El Estado griego es, simplemente, enorme, y su peso ahoga de forma trágica la escasa capacidad productiva del país. Pero liquidar un Estado nunca ha sido tarea fácil. De hecho, los políticos prefieren declarar la bancarrota nacional (negarse a pagar lo que deben) antes de perder su poder en favor del sector privado. Cuando un Estado tiene problemas para pagar lo normal es que no pague, según ha venido demostrando la historia a lo largo de los siglos: o bien entra en suspensión de pagos o bien genera inflación a toda máquina para evaporar el valor nominal de la deuda contraída.

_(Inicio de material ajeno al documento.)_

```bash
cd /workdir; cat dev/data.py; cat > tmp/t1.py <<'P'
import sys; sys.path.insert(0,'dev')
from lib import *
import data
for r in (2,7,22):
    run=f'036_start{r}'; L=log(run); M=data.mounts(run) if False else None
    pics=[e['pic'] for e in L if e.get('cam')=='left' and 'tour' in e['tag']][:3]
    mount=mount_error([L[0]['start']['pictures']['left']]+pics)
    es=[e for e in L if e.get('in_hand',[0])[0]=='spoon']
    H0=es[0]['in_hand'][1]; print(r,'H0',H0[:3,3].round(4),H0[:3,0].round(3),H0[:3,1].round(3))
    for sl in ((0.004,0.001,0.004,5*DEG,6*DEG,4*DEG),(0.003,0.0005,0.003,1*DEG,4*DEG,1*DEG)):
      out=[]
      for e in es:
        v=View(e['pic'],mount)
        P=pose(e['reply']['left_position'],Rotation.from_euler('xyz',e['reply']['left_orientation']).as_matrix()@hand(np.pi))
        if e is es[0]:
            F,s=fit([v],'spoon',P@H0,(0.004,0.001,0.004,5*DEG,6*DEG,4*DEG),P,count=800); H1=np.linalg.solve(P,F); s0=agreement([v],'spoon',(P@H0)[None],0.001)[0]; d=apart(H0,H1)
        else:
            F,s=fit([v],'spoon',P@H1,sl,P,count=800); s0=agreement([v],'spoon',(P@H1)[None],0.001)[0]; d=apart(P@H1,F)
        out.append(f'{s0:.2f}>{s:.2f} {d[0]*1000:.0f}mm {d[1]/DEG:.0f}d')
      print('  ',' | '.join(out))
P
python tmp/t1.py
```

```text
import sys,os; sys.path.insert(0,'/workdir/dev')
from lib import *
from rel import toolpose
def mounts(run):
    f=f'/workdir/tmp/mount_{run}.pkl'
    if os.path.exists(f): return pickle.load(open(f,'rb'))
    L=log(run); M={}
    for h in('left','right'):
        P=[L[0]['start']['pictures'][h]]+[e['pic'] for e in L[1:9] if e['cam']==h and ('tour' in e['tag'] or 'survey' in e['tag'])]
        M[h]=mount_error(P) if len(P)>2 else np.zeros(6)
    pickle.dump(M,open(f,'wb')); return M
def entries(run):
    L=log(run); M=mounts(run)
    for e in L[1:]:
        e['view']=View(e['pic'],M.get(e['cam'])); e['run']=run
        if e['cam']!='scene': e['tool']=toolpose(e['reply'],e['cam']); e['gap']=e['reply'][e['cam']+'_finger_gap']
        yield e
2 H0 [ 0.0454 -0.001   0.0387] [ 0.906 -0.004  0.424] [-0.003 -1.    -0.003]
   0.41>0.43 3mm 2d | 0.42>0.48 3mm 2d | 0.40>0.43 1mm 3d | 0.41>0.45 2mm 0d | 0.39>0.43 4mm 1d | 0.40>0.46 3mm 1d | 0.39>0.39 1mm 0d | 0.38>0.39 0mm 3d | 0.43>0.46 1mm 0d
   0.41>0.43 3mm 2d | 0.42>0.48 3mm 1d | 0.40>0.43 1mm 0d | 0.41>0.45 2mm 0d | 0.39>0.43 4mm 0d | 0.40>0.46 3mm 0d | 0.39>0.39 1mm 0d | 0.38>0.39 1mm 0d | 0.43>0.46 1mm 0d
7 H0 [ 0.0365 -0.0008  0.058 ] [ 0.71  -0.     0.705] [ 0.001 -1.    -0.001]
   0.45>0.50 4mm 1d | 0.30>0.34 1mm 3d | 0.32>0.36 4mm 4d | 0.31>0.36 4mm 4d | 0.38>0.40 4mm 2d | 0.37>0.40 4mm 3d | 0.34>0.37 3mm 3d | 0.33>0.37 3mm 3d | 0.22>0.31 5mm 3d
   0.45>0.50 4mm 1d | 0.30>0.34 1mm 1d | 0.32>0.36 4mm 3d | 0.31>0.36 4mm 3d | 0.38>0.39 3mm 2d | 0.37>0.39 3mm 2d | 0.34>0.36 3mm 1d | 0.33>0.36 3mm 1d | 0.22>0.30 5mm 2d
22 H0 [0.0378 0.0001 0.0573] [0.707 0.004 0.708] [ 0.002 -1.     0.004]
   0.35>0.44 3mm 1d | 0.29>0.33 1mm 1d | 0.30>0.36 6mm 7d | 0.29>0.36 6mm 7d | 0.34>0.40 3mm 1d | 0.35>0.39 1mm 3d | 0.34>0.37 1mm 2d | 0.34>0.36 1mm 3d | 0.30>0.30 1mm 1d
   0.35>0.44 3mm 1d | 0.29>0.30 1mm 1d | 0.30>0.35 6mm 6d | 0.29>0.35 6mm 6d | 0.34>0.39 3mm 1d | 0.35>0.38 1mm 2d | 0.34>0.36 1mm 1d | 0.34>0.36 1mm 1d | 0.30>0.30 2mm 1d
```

El caso griego es distinto: en primer lugar, si se niega a pagar de forma unilateral, saldrá del euro; en segundo lugar, al no poseer autonomía monetaria para imprimir papel a su antojo, por suerte para griegos y acreedores, Atenas no podrá optar por devaluar las deudas asociadas, y de paso toda la riqueza del país, vía inflación. En este caso, el euro funciona a modo de patrón oro, ya que impide a los políticos helenos cometer el fraude masivo de erosionar el valor de la moneda de forma ruin y maliciosa.
Aún así, Grecia no pagará todo lo que debe, de ahí el término "reestructuración suave" empleado por la elite pública europea. Y no lo hará porque, a diferencia de una empresa, liquidar un Estado conlleva un elevadísimo coste político y electoral. Por desgracia, la mayoría de la población se niega a adelgazar el elefantiásico poder político de Atenas. Muchos viven directa o indirectamente del sector público, cuyo tamaño alcanza casi el 50% del PIB.
Su Gobierno tan sólo se compromete por el momento a recortar algo más de grasa corporal (gasto público), profundizar en las reformas para potenciar el crecimiento y privatizar activos por valor de 50.000 millones de euros hasta 2015. Estas medidas no evitarán la temida reestructuración, y Bruselas y el FMI son conscientes de ello. El Gobierno griego adeuda un total de 330.000 millones de euros, equivalente al 142,8% del PIB en 2010.
Sin embargo, su plan podría ser mucho más ambicioso. Según el Banco Central Europeo (BCE), Atenas posee una enorme cartera de activos públicos, cuyo valor estimado asciende a 300.000 millones de euros, incluyendo empresas, infraestructuras, acciones, participaciones, suelo y todo tipo de bienes inmuebles. Tan sólo la agencia pública Hellenic Public Real Estate Corp. gestiona 75.000 propiedades inmobiliarias. Además, Grecia también podría vender islas, playas, oro y hasta monumentos si es necesario con tal de cumplir sus compromisos y evitar el doloroso estigma de la quiebra.
Pero ni siquiera haría falta llegar tan lejos: si Atenas redujera el peso del Estado a la mitad (unos 60.000 millones), con la consiguiente privatización de pensiones, sanidad y educación, y vendiera el 50% de sus activos públicos (otros 100.000 millones por lo bajo) su deuda quedaría reducida al 70% del PIB; ello, unido a un compromiso serio de equilibrio presupuestario (déficit cero) y a un ambicioso plan de reformas para liberalizar la economía y bajar impuestos, permitiría reducir aún más su endeudamiento a medio plazo por la vía del crecimiento económico.
Sobre el papel no parece un plan excesivamente complicado –episodios pasados demuestran que es posible–, pero resulta inviable en la práctica. Atenas lo rechazaría, los sindicatos lo impedirían, los electores lo odiarían... Grecia puede pagar, lo que pasa es que no quiere y, por lo tanto, no lo hará.